El escultor arousano César Lombera examinará hoy los daños que presenta la escultura del violinista Manuel Quiroga y sus anclajes en el conjunto escultórico de la praza de San José, después de que dos vándalos la derribasen en la madrugada del pasado domingo.
La figura, que ahora custodia en sus dependencias la Policía Local tras retirarla con la ayuda de la grúa municipal y la colaboración de los bomberos, fue tumbada por los dos autores del suceso, que intentaron al parecer hacer después lo mismo con la escultura del escritor Carlos Casares. En ese momento fueron descubiertos por un hostelero de la zona y emprendieron la huida, perseguidos después por una patrulla policial. La Policía Local, que investiga el suceso, no había conseguido ayer identificar a los autores.
No obstante, el concejal de Patrimonio, José Antonio García Lores, insistió ayer en que este tipo de acciones vandálicas son «feitos puntuais, causados por un grupo moi reducido de gamberros».
Lamentó que los dos autores todavía no fuesen identificados, a pesar de que los testigos aportaron datos sobre su vestimenta. Uno llevaba una camiseta roja y otro un chándal. Aseguró además que la escultura «será reparada lo antes posible» e hizo un llamamiento a los ciudadanos para que respeten el patrimonio municipal, «que é o patrimonio de todos»
La más agredida
La figura de Manuel Quiroga es sin duda la más agredida dentro del conjunto escultórico de la praza de San José, que fue inaugurado en enero del 2006 y que desde entonces es uno de los monumentos más fotografiados de la ciudad pontevedresa. Tan solo dos meses después de su instalación, el artista César Lombera ya tuvo que poner un refuerzo al violín de la escultura, porque el arco había sido retorcido en más de una ocasión.
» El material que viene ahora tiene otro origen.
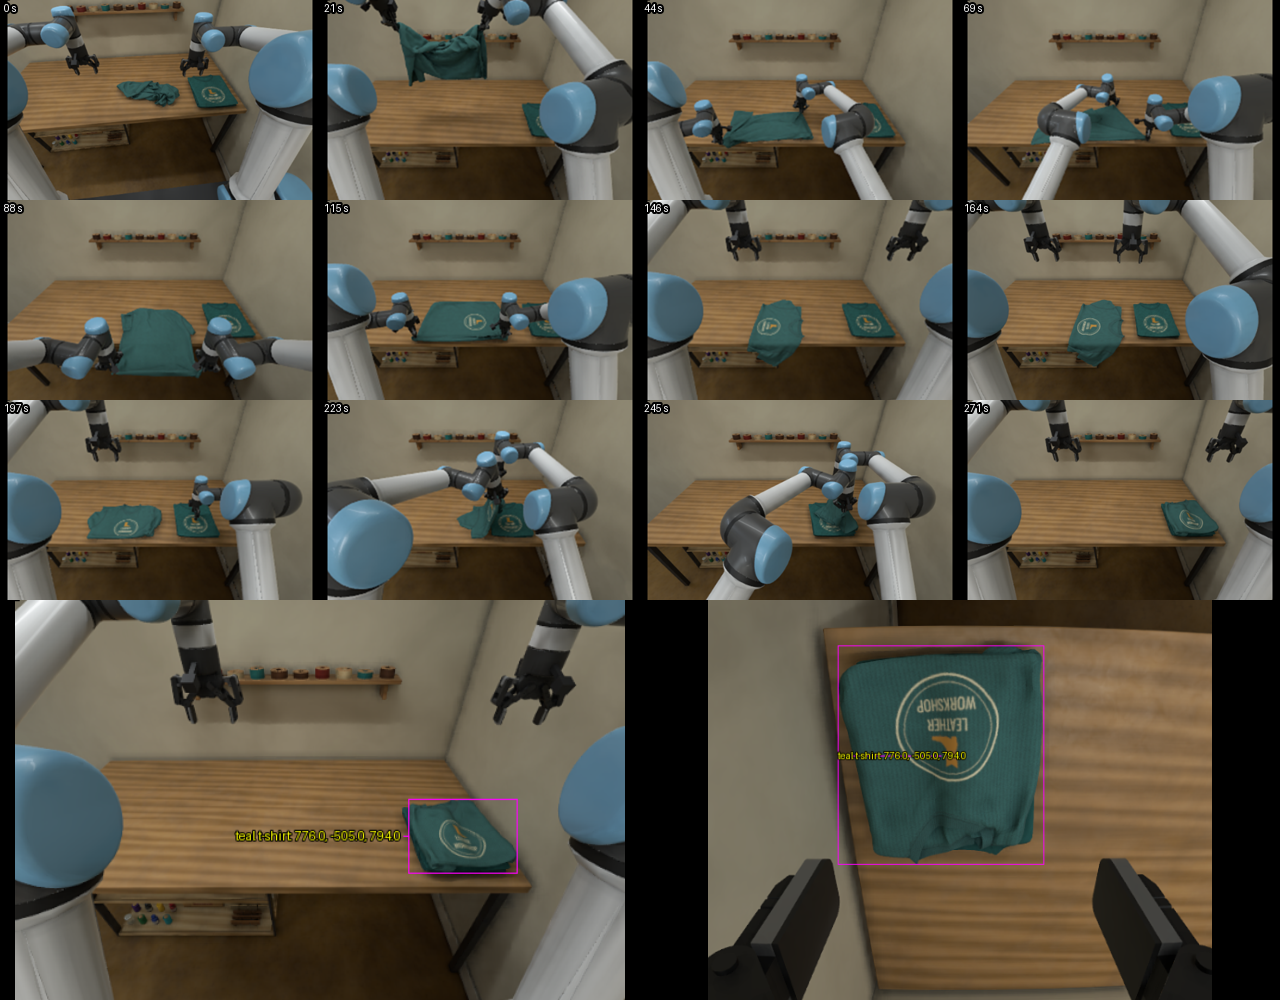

En aquel momento, el escultor instaló un nuevo arco reforzado con policarbonato, capaz de soportar hasta 250 kilos de presión, y aseguró que sería muy difícil que la pieza volviese a ser objeto de una agresión similar. Sin embargo, en octubre de ese mismo año la obra volvía a necesitar reparación, después de varios meses con el arco deteriorado. Y el pasado año, los vándalos volvieron a doblar el violín de Quiroga.